No pude evitar comprar una bandera de Suiza para hacer un poco el gamba. Me la até al cuello y allí fuimos los cuatro. Un cosquilleo me recorrió el estómago al entrar y observar el espectáculo que tenían montado: grandes pantallas, sables de luz iluminando todas las líneas de la pista, música y golpes de tambor. Gladiadores del siglo XXI, los llaman.

Y es que el tenis es muy parecido a la vida. Nos encontramos en un escenario rodeados de gente, unos deseando que ganemos y otros lo contrario, que perdamos; escuchamos los gritos de ánimo pero son los otros los que nos llegan más hondo, los que tenemos en contra. Intentamos pelear contra el adversario, que a veces es mejor y otras peor, sabiendo que sólo tendremos la oportunidad de ganar si no caemos derrotados primero contra nosotros mismos. Al final todas las voces callan, como cuando paseamos por grandes avenidas de grandes ciudades pensando en cómo seguir adelante, estando solos en medio de todo el mundo, cuando el tiempo se para y todo calla, porque en el fondo nacemos, vivimos y morimos solos, pese a ser amados y amar y prestar la mano y ser ayudados.

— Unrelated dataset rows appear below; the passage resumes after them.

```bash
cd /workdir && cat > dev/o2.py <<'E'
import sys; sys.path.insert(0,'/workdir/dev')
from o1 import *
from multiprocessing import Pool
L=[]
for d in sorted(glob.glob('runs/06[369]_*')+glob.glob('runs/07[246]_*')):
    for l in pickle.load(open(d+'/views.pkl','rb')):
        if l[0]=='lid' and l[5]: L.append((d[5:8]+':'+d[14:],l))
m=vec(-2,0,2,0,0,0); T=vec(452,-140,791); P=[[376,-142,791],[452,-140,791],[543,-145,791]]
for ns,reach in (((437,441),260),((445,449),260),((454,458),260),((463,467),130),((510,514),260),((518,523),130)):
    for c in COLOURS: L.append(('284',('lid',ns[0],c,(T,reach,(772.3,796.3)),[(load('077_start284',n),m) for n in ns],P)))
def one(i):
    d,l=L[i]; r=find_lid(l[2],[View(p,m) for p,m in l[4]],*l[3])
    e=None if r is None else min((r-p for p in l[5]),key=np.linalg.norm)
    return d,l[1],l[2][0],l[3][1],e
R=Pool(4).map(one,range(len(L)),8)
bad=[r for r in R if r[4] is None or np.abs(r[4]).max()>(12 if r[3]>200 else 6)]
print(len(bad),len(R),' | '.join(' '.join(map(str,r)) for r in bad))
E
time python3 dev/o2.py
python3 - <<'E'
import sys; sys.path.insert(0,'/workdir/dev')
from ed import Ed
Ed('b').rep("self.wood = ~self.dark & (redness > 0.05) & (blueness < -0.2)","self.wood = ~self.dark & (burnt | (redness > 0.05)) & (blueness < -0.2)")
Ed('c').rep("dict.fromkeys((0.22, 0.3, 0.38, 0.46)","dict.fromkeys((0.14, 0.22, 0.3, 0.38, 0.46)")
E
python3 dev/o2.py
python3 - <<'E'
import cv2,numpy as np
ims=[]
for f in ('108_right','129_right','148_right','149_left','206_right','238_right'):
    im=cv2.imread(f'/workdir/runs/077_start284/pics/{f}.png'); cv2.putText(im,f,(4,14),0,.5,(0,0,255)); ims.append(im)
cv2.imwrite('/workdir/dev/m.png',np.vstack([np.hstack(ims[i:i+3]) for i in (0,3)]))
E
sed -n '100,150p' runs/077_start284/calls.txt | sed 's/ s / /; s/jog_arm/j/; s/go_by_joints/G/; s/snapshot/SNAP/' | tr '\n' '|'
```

Entonces, y después de todo eso, puedes empezar a comprender cómo Roger Federer puede golpear la bola de esa manera. Puedes llegar a hacerte una ligera idea que un poco menos de aceleración en el golpe, un ínfimo ángulo mal establecido, una muñeca que gira un poco menos o un pelín más tarde, un pie algo más adelantado, un segundo antes o después o la bola a destiempo… pueden hacer que el golpe no salga como sale, fallando el tiro o dejando el siguiente a merced del adversario. Pero sobre todo, y cuando todos esos parámetros son ya automáticos, fruto de una vida de duro entrenamiento -y también talento innato, por supuesto- es la confianza o batalla contra uno mismo lo que marca la diferencia. Lo que en tenis se llama «sentir la bola». Saber, de antemano, que va a ir dónde tú quieres. No dudar ni un segundo y aplicar lo que llevas dentro, sentimiento que a veces, debido a las circunstancias o al buen juego del adversario o al miedo a fallar, se pierde. Y toda una vida queda, de golpe, a merced del puro azar.

Raonic falló el punto de partido. Pero esa gente está ahí porque no suelen fallar. Algo tan difícil como eso, no fallar. Porque ya han fallado antes, y no una bola, sino miles. Almacenando en su cabeza que en este punto de la pista y con la bola a esta altura hay que colocarse y darle así, e igual en decenas de miles de bolas y momentos. Raonic falló el punto, Federer celebró con el ligero puño en alto aquel Tie-break en blanco -el primero que he visto en mi vida o que recuerde, qué casualidad-, y la jornada tocó a su fin.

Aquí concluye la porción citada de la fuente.